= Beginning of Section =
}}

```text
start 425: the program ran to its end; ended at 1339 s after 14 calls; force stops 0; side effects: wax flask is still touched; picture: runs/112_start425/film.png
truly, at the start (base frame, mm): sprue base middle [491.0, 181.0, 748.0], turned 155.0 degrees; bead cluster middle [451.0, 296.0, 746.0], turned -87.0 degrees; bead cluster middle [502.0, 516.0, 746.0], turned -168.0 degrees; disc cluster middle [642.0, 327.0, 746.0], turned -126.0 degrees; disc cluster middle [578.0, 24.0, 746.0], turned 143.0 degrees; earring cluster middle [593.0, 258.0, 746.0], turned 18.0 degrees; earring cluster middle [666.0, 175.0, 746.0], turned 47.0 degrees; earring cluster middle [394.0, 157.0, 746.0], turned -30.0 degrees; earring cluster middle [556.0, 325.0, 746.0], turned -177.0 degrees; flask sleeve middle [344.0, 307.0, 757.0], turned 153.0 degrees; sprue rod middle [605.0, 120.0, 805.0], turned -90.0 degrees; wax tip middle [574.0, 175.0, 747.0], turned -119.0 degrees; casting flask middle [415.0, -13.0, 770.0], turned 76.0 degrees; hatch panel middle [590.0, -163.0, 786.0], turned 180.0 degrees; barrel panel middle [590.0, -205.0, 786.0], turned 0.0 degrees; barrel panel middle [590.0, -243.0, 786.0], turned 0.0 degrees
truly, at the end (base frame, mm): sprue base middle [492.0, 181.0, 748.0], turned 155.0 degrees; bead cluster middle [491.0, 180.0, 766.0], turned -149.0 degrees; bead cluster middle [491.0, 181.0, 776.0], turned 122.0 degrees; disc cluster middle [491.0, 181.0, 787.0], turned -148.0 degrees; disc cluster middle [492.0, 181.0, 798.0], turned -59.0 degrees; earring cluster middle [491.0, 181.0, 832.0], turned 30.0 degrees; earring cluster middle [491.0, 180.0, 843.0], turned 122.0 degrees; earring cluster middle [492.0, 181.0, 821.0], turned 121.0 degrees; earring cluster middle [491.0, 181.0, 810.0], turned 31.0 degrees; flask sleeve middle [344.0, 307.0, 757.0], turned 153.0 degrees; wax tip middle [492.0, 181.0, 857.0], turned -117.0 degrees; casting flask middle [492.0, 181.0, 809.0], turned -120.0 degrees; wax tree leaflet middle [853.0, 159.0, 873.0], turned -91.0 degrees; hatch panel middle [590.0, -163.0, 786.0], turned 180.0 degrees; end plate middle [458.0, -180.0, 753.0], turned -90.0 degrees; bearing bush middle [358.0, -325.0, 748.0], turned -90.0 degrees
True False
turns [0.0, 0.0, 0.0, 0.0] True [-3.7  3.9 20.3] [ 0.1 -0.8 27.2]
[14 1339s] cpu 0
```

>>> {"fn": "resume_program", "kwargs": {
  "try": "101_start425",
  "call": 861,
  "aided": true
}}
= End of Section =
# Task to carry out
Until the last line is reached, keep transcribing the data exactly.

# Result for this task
}}

```text
start 425: the program ran to its end; ended at 1339 s after 14 calls; force stops 0; side effects: wax flask is still touched; picture: runs/112_start425/film.png
truly, at the start (base frame, mm): sprue base middle [491.0, 181.0, 748.0], turned 155.0 degrees; bead cluster middle [451.0, 296.0, 746.0], turned -87.0 degrees; bead cluster middle [502.0, 516.0, 746.0], turned -168.0 degrees; disc cluster middle [642.0, 327.0, 746.0], turned -126.0 degrees; disc cluster middle [578.0, 24.0, 746.0], turned 143.0 degrees; earring cluster middle [593.0, 258.0, 746.0], turned 18.0 degrees; earring cluster middle [666.0, 175.0, 746.0], turned 47.0 degrees; earring cluster middle [394.0, 157.0, 746.0], turned -30.0 degrees; earring cluster middle [556.0, 325.0, 746.0], turned -177.0 degrees; flask sleeve middle [344.0, 307.0, 757.0], turned 153.0 degrees; sprue rod middle [605.0, 120.0, 805.0], turned -90.0 degrees; wax tip middle [574.0, 175.0, 747.0], turned -119.0 degrees; casting flask middle [415.0, -13.0, 770.0], turned 76.0 degrees; hatch panel middle [590.0, -163.0, 786.0], turned 180.0 degrees; barrel panel middle [590.0, -205.0, 786.0], turned 0.0 degrees; barrel panel middle [590.0, -243.0, 786.0], turned 0.0 degrees
truly, at the end (base frame, mm): sprue base middle [492.0, 181.0, 748.0], turned 155.0 degrees; bead cluster middle [491.0, 180.0, 766.0], turned -149.0 degrees; bead cluster middle [491.0, 181.0, 776.0], turned 122.0 degrees; disc cluster middle [491.0, 181.0, 787.0], turned -148.0 degrees; disc cluster middle [492.0, 181.0, 798.0], turned -59.0 degrees; earring cluster middle [491.0, 181.0, 832.0], turned 30.0 degrees; earring cluster middle [491.0, 180.0, 843.0], turned 122.0 degrees; earring cluster middle [492.0, 181.0, 821.0], turned 121.0 degrees; earring cluster middle [491.0, 181.0, 810.0], turned 31.0 degrees; flask sleeve middle [344.0, 307.0, 757.0], turned 153.0 degrees; wax tip middle [492.0, 181.0, 857.0], turned -117.0 degrees; casting flask middle [492.0, 181.0, 809.0], turned -120.0 degrees; wax tree leaflet middle [853.0, 159.0, 873.0], turned -91.0 degrees; hatch panel middle [590.0, -163.0, 786.0], turned 180.0 degrees; end plate middle [458.0, -180.0, 753.0], turned -90.0 degrees; bearing bush middle [358.0, -325.0, 748.0], turned -90.0 degrees
True False
turns [0.0, 0.0, 0.0, 0.0] True [-3.7  3.9 20.3] [ 0.1 -0.8 27.2]
[14 1339s] cpu 0
```

>>> {"fn": "resume_program", "kwargs": {
  "try": "101_start425",
  "call": 861,
  "aided": true
}}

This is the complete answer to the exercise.